La dura verdad sobre el boxeo

La fiebre del boxeo se dispara. Inspirados por íconos del boxeo como Manny «Pacman» Pacquiao, Floyd «Money» Mayweather Jr. y Timothy «Desert Storm» Bradley, los aspirantes y aficionados al boxeo han surgido como hongos en casi todas las partes del mundo. Algunos de ellos solo querían «sentir» cómo es el boxeo, pero la mayoría soñaba con estar en el ring como un boxeador profesional de renombre mundial.

Un país en particular es Filipinas. De hecho, algunos jóvenes que no asistieron a la escuela han sido retratados en las noticias nacionales como adictos al boxeo. Azotados por la pobreza, estos jóvenes recurrieron al boxeo imitando a su ídolo por excelencia Manny Pacquiao. Incluso usaron guantes mal hechos y entrenaron durante horas con otro joven fuera de la escuela como entrenador. Sin embargo, este tipo de actividad extenuante a menudo forzaba sus músculos y, a cambio, forzaba sus cuerpos jóvenes. Desafortunadamente, esto podría conducir a su destrucción.

He leído y escuchado acerca de los muchos beneficios del boxeo. A medida que más y más personas adoptan el boxeo como deporte o incluso como pasatiempo, no pude evitar pensar en la posibilidad de encuentros aún más peligrosos en el boxeo desde su introducción como deporte oficial. Fue un tal Manuel Velázquez quien investigó, denunció y recopiló en su colección a las víctimas del boxeo, incluyendo un cuidadoso análisis de la naturaleza de sus muertes. Estos practicantes de boxeo, aficionados y profesionales sufrieron grandes pérdidas e incluso la muerte mientras recibían poca atención la mayor parte del tiempo. Las boxeadoras también han sido citadas por sufrir lesiones graves en medio de una pelea o después. Varios boxeadores con las manos desnudas triunfaron en un combate, pero lamentablemente murieron en el siguiente combate al recibir fuertes golpes y puñetazos. Sin embargo, un número razonable de estos guerreros ganó durante sus luchas finales.

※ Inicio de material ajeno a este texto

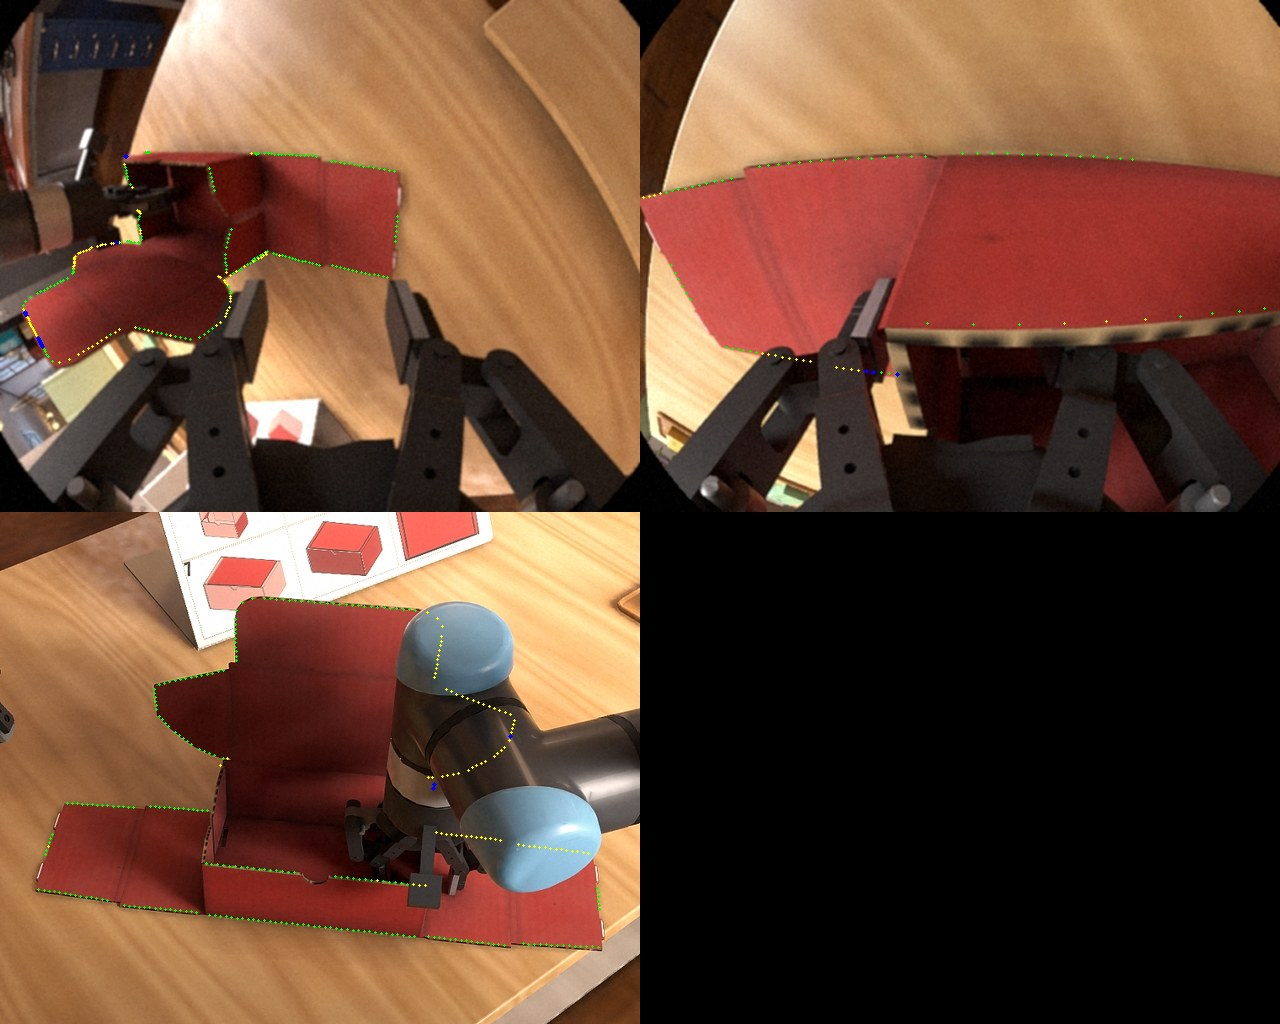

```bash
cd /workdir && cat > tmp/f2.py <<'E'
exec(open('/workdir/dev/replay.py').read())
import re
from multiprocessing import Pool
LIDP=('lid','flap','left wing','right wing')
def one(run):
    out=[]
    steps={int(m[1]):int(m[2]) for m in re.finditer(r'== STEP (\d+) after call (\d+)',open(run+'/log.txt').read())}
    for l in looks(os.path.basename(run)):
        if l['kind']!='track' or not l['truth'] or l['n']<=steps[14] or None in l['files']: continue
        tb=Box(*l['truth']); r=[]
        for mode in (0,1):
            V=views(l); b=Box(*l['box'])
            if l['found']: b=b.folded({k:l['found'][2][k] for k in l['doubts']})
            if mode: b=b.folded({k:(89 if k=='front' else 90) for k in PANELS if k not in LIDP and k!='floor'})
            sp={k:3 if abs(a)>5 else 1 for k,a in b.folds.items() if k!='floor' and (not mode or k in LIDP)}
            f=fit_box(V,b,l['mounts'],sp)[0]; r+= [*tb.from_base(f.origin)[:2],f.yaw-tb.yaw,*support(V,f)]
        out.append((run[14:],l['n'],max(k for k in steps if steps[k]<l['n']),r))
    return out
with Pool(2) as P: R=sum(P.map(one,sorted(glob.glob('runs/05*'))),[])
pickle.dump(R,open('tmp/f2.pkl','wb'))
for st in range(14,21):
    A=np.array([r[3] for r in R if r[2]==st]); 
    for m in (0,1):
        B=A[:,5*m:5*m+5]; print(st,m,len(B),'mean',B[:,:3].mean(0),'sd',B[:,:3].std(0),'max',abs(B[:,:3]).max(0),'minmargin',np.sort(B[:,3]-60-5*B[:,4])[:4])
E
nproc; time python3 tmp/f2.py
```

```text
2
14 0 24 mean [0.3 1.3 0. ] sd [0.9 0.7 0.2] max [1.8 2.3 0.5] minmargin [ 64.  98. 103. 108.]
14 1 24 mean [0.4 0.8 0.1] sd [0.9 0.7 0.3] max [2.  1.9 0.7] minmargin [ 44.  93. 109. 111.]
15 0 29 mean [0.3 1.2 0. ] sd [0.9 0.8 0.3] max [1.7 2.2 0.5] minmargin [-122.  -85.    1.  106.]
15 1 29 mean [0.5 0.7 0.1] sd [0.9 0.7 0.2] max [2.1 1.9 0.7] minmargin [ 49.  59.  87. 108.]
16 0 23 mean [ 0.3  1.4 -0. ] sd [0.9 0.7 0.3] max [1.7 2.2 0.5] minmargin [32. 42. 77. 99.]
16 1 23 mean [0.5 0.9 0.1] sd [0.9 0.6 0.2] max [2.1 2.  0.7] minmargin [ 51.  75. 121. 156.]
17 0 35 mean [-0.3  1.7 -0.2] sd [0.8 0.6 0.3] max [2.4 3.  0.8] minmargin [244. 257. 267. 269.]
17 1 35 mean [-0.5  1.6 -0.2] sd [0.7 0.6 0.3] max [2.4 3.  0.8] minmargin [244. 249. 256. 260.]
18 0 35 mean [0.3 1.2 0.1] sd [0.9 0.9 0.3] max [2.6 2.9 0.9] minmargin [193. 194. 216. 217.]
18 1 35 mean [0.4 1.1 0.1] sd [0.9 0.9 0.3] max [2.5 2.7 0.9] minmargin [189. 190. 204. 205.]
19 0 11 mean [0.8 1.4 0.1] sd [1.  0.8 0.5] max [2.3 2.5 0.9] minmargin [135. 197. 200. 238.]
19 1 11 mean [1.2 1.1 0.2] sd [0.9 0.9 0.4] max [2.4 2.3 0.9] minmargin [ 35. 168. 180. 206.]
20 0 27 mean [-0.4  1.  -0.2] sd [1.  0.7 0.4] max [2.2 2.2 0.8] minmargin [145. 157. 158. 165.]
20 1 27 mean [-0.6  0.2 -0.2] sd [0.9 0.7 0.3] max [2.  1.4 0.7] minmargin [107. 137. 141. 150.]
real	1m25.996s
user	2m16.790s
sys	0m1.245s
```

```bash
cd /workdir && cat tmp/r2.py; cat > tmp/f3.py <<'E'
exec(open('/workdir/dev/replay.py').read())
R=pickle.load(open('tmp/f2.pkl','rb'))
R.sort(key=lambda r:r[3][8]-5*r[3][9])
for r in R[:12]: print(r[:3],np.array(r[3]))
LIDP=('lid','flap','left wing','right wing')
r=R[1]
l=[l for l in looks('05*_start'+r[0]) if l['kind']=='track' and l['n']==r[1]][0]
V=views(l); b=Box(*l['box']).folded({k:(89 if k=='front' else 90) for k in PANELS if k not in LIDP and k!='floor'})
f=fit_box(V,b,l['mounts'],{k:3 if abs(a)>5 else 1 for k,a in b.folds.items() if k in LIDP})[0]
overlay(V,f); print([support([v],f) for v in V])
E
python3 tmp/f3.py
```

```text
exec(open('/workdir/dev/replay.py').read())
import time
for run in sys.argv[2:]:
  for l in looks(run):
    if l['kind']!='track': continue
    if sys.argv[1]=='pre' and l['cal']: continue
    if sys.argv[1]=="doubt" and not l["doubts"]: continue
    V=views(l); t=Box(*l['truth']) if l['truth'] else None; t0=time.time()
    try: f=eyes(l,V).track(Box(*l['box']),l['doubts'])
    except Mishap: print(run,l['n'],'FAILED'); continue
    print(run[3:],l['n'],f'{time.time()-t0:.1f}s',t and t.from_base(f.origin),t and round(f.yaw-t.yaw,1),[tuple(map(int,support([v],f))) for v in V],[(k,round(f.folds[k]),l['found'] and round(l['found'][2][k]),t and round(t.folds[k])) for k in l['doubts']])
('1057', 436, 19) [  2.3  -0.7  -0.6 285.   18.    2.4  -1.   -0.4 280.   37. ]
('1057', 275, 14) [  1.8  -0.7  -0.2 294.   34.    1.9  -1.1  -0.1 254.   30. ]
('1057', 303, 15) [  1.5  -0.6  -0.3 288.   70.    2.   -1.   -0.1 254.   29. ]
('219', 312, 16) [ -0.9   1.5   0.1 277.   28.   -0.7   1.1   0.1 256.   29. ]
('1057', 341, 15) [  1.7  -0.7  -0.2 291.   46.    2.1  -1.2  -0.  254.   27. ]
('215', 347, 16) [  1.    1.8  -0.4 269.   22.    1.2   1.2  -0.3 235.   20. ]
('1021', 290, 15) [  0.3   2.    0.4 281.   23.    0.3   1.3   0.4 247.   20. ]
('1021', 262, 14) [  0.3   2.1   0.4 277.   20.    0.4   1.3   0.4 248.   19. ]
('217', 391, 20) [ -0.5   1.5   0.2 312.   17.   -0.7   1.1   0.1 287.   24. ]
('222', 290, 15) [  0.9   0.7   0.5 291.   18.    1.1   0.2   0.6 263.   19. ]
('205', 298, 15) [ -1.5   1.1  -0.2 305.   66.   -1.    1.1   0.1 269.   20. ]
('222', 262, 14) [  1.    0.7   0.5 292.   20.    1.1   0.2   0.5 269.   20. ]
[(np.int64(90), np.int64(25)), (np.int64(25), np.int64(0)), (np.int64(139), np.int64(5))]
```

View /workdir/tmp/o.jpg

A principios de 2012, un boxeador profesional filipino murió después de sufrir heridas en la cabeza y caer en coma. Karlo Maquinto, el boxeador invicto de 21 años de Iloilo, Filipinas, peleó su novena pelea cuando se cayó durante el cuarto asalto y fue trasladado de inmediato al hospital. Después de ser diagnosticado con inflamación cerebral y un coágulo de sangre, murió. Ese fue el final de todo, de sus sueños y los de su familia. Fue el segundo después del supergallo Manuel Zayas, de 21 años, quien también murió por la misma causa hace 10 años.

Las apasionantes carreras boxísticas de los boxeadores filipinos Manny Pacquiao y Nonito Donaire han inspirado a muchos, pero ¿cuánto tiempo estarán a salvo estos aprendices y aficionados? ¿Quién podría librar a los boxeadores profesionales de los peligros extremos a los que se enfrentan cada vez que suben al ring? El mundo está demasiado absorbido por los campeones de boxeo de nuestro tiempo. Es hora de que nos detengamos y oremos también por las víctimas.

La era del boxeo mortal ha terminado hace mucho tiempo. Las reglas del London Prize Ring han sido reemplazadas por las reglas del Marqués de Queensberry, que son más profesionales, científicas y seguras. Luchar, cavar, patear y golpear por debajo del cinturón ahora se consideran faltas. Sin embargo, no es garantía de que cualquier boxeador vivo hoy esté totalmente a salvo, como los casos de muchas víctimas del boxeo. Hay que recordar que el boxeo no se trata solo de ganar y perder. Es más grave y las reglas no deben darse por sentadas. Esta es la dura verdad en el boxeo. A menos que un boxeador ejerza extrema precaución, nunca volverá a estar a salvo.